Given that this week has been what it’s been, I want to lift up some of what I said at a memorial service last Thursday for a daughter of this congregation, and some of what I often say at memorial services. “The more we love, the more we fear.” wrote the insightful 19th century American leader and thinker Robert Ingersoll. “Upon the tenderest heart, the deepest shadow falls.” His words are deeply true. The more we love, the more we fear. And the more we love, the more we weep.
What I preached last Thursday, not knowing what would be coming my way later that day, was ultimately we live life in the face of death, and we love each other, though we know death parts us. Will part us all. When you think about it that way, love is not just instinctual or joyous or one of the best things about being a creature with the capacity to love, apart from all that, love is courageous. It’s more than just a risk. Because even the best love, the most lasting love, will break our hearts in the end when we are bereft.
That’s not a reason not to love – I’m the last person to ever preach that. But it’s a reason to honor the bravery of love. The connection of one person with another, one soul with another, the opening of one soul to another, is as deep, as holy, as powerful as life gets. No wonder such capacities as sacrifice, justice, lifelong commitment, children, family, come along with it. Nothing less would even make sense.

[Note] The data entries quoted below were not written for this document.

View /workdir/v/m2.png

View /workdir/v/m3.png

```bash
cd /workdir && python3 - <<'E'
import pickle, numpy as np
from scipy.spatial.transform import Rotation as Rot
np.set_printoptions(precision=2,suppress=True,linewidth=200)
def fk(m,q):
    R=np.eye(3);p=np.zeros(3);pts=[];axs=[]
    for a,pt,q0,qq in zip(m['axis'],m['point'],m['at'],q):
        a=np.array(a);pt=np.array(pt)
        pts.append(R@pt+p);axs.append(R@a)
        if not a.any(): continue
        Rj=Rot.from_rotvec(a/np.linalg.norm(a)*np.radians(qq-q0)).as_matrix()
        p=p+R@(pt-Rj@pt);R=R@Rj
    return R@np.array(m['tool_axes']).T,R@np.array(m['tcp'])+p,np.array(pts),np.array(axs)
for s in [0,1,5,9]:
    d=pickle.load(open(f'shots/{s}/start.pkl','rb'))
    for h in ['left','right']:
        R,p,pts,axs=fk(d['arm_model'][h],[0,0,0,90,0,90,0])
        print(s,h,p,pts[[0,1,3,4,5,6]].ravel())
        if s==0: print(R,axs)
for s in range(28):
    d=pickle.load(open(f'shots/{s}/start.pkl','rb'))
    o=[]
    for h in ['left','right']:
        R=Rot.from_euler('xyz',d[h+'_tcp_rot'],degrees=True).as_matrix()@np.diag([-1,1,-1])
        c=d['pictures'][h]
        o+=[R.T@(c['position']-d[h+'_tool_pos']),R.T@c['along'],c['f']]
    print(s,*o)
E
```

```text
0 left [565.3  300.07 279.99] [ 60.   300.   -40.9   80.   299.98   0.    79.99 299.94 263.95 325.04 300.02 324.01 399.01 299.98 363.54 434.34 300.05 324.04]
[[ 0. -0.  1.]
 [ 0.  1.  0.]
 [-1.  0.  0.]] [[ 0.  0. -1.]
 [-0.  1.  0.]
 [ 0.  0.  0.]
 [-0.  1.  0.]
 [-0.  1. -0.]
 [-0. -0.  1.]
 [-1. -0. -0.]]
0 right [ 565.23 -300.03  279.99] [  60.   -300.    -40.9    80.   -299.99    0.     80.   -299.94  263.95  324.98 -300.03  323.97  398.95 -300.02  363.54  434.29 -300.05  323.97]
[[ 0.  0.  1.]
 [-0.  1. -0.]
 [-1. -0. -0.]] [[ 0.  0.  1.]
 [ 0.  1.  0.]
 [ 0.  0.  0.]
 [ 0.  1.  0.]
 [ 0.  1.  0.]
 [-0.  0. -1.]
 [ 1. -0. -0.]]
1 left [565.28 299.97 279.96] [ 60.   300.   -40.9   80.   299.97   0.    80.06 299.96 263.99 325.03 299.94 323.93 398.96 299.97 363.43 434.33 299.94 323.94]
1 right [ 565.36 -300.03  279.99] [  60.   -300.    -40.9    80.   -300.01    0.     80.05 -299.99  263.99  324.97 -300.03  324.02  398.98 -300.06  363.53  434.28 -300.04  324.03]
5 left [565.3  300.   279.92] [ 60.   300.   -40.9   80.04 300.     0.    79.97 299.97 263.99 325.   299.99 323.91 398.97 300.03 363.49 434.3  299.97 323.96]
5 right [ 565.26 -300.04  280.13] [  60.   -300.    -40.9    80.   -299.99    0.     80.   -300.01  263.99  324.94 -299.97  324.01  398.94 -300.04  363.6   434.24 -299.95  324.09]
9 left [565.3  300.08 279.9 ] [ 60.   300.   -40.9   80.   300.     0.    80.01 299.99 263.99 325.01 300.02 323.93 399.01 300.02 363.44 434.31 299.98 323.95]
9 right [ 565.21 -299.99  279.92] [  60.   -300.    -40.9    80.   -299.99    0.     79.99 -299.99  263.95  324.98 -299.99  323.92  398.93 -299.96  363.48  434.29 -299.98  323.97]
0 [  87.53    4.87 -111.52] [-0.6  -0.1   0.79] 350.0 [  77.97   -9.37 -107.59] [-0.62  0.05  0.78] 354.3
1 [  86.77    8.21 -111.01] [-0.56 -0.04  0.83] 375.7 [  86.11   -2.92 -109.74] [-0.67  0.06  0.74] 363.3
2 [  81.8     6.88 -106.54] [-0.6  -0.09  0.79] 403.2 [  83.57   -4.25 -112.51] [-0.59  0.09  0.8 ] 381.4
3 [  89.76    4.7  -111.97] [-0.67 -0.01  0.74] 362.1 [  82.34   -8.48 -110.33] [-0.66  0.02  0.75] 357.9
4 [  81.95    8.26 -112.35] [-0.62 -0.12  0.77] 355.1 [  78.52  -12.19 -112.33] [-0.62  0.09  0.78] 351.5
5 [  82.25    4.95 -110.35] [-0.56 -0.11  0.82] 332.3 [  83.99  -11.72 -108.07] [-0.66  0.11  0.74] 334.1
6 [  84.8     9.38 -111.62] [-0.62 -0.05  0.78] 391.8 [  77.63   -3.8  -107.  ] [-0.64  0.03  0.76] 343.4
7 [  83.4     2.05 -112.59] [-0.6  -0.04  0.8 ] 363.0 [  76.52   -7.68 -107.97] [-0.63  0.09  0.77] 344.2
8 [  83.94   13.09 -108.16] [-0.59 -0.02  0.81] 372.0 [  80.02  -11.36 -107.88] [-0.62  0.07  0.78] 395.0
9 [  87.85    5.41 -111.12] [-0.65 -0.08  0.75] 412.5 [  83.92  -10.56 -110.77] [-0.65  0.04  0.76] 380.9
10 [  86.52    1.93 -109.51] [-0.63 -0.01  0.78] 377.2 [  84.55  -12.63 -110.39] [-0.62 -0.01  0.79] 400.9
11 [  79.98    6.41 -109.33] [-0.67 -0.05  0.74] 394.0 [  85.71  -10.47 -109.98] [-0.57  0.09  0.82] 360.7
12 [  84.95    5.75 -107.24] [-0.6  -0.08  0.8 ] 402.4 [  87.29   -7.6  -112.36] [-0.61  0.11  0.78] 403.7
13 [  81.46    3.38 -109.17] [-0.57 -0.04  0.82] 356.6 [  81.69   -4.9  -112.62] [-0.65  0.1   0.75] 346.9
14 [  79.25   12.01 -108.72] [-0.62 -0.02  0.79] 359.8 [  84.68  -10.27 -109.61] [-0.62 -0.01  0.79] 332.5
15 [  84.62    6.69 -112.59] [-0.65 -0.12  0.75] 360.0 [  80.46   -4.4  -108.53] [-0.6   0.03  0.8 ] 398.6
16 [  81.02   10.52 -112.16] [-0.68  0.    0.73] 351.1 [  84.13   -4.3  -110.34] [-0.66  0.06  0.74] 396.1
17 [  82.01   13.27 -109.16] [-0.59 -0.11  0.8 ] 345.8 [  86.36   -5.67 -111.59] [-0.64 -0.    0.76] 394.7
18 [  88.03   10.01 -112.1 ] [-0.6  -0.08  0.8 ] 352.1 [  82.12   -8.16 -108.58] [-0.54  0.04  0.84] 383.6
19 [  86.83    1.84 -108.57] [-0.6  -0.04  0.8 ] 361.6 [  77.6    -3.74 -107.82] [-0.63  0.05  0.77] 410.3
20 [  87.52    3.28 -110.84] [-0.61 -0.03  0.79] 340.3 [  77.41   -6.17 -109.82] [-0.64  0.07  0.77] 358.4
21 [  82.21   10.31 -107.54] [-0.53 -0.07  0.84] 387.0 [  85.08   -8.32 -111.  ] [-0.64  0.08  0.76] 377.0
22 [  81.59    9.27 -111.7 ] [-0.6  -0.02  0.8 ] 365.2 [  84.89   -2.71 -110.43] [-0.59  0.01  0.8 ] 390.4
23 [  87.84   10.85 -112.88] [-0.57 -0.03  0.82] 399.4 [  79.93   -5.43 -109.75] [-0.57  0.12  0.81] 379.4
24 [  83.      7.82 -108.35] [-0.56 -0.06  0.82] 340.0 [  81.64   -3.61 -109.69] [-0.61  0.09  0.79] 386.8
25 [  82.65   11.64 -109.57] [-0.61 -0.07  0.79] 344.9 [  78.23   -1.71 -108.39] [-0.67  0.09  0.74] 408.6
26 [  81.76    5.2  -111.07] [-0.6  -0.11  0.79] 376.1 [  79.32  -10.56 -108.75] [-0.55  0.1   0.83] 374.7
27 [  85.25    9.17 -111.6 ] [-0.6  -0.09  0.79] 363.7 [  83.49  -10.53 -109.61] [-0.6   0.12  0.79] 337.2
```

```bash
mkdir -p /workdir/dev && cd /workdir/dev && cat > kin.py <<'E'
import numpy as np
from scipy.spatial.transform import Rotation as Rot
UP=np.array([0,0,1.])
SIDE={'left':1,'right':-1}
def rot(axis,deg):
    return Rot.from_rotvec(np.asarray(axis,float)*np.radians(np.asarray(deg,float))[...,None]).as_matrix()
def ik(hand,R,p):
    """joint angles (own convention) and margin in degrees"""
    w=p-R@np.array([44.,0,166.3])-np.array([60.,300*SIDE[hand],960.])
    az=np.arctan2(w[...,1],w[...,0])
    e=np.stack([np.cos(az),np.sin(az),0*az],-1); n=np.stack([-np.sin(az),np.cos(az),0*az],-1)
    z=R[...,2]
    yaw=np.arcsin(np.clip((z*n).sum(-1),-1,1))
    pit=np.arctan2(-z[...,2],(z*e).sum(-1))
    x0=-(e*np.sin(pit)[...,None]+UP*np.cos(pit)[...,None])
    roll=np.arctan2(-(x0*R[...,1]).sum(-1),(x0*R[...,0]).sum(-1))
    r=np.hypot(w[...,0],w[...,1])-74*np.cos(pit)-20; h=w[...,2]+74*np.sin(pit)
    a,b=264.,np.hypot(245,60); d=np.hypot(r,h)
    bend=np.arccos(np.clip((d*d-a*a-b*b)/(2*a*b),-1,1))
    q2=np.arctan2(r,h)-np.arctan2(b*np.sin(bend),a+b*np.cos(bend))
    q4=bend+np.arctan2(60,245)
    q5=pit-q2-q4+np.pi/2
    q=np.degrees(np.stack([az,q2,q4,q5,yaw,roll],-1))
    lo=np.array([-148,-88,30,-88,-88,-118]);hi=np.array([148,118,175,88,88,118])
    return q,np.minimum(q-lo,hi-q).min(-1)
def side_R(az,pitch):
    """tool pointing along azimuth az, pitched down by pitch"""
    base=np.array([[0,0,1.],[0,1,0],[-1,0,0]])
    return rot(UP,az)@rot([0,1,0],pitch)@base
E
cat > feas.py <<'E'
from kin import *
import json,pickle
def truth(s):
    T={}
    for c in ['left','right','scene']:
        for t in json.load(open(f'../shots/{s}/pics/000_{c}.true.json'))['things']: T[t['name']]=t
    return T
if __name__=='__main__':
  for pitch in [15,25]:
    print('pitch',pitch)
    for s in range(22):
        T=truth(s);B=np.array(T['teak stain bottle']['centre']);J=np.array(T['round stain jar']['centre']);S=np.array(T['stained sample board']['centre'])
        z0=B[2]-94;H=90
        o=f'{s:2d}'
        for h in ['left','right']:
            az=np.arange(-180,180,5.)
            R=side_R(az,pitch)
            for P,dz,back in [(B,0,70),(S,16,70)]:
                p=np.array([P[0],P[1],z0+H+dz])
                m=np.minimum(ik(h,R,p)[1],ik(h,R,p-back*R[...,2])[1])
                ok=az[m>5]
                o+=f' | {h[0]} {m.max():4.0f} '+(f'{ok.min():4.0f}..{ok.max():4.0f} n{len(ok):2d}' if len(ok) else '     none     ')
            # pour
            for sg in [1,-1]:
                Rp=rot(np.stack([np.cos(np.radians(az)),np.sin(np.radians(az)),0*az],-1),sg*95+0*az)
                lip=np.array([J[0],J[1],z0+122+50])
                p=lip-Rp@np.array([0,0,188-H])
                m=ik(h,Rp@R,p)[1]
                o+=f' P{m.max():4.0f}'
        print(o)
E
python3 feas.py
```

But it is also true that while we are truly bereft when we lose one we love – and this is one of the worst experiences in life – it is also true that having known and loved another means they hold a place in your memory, and not just in your memory but in your living – because we are changed by those we love, we learn from them, we respond to them, we are different in small or large ways because of the experience of having them in our lives. They really do become part of us, we hand each other on in a chain of relationship and generations, not only genetically but experientially, in ways that are utterly real.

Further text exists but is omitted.